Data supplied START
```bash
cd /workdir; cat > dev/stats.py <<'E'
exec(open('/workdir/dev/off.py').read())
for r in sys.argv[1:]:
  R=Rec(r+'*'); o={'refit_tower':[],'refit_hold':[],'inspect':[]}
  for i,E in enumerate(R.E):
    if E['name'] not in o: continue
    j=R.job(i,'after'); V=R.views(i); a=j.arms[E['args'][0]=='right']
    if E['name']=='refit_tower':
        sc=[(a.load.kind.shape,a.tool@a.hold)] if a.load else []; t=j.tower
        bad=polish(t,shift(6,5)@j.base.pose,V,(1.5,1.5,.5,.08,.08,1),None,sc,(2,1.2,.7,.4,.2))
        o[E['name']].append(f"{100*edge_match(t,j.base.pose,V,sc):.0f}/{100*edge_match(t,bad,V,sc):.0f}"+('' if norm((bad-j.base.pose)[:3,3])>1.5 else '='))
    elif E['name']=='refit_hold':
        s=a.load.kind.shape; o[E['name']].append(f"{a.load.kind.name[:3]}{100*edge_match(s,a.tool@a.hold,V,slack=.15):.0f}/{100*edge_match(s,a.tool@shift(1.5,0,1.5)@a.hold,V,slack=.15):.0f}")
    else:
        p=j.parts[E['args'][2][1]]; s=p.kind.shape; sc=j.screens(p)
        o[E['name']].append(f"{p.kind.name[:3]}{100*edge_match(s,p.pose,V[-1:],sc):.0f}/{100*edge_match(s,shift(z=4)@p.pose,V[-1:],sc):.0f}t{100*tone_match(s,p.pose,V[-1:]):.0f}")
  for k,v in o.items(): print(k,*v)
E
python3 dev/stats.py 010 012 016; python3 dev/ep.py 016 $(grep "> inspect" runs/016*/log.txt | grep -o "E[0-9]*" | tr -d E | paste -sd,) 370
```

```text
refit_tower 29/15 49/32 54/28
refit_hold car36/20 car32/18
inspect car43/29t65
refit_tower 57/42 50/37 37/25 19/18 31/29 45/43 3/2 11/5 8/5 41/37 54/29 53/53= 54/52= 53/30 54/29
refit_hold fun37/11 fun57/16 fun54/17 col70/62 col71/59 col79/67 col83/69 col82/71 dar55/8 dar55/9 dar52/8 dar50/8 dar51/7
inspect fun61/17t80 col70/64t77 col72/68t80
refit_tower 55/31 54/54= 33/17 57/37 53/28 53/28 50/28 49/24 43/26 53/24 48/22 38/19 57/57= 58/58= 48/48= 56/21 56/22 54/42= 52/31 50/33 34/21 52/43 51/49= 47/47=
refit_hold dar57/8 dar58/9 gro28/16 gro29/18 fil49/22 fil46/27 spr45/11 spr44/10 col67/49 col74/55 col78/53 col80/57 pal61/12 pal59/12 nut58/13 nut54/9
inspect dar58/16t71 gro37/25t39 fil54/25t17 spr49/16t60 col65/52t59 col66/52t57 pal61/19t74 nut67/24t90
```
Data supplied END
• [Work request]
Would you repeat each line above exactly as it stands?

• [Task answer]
```bash
cd /workdir; cat > dev/stats.py <<'E'
exec(open('/workdir/dev/off.py').read())
for r in sys.argv[1:]:
  R=Rec(r+'*'); o={'refit_tower':[],'refit_hold':[],'inspect':[]}
  for i,E in enumerate(R.E):
    if E['name'] not in o: continue
    j=R.job(i,'after'); V=R.views(i); a=j.arms[E['args'][0]=='right']
    if E['name']=='refit_tower':
        sc=[(a.load.kind.shape,a.tool@a.hold)] if a.load else []; t=j.tower
        bad=polish(t,shift(6,5)@j.base.pose,V,(1.5,1.5,.5,.08,.08,1),None,sc,(2,1.2,.7,.4,.2))
        o[E['name']].append(f"{100*edge_match(t,j.base.pose,V,sc):.0f}/{100*edge_match(t,bad,V,sc):.0f}"+('' if norm((bad-j.base.pose)[:3,3])>1.5 else '='))
    elif E['name']=='refit_hold':
        s=a.load.kind.shape; o[E['name']].append(f"{a.load.kind.name[:3]}{100*edge_match(s,a.tool@a.hold,V,slack=.15):.0f}/{100*edge_match(s,a.tool@shift(1.5,0,1.5)@a.hold,V,slack=.15):.0f}")
    else:
        p=j.parts[E['args'][2][1]]; s=p.kind.shape; sc=j.screens(p)
        o[E['name']].append(f"{p.kind.name[:3]}{100*edge_match(s,p.pose,V[-1:],sc):.0f}/{100*edge_match(s,shift(z=4)@p.pose,V[-1:],sc):.0f}t{100*tone_match(s,p.pose,V[-1:]):.0f}")
  for k,v in o.items(): print(k,*v)
E
python3 dev/stats.py 010 012 016; python3 dev/ep.py 016 $(grep "> inspect" runs/016*/log.txt | grep -o "E[0-9]*" | tr -d E | paste -sd,) 370
```

```text
refit_tower 29/15 49/32 54/28
refit_hold car36/20 car32/18
inspect car43/29t65
refit_tower 57/42 50/37 37/25 19/18 31/29 45/43 3/2 11/5 8/5 41/37 54/29 53/53= 54/52= 53/30 54/29
refit_hold fun37/11 fun57/16 fun54/17 col70/62 col71/59 col79/67 col83/69 col82/71 dar55/8 dar55/9 dar52/8 dar50/8 dar51/7
inspect fun61/17t80 col70/64t77 col72/68t80
refit_tower 55/31 54/54= 33/17 57/37 53/28 53/28 50/28 49/24 43/26 53/24 48/22 38/19 57/57= 58/58= 48/48= 56/21 56/22 54/42= 52/31 50/33 34/21 52/43 51/49= 47/47=
refit_hold dar57/8 dar58/9 gro28/16 gro29/18 fil49/22 fil46/27 spr45/11 spr44/10 col67/49 col74/55 col78/53 col80/57 pal61/12 pal59/12 nut58/13 nut54/9
inspect dar58/16t71 gro37/25t39 fil54/25t17 spr49/16t60 col65/52t59 col66/52t57 pal61/19t74 nut67/24t90
```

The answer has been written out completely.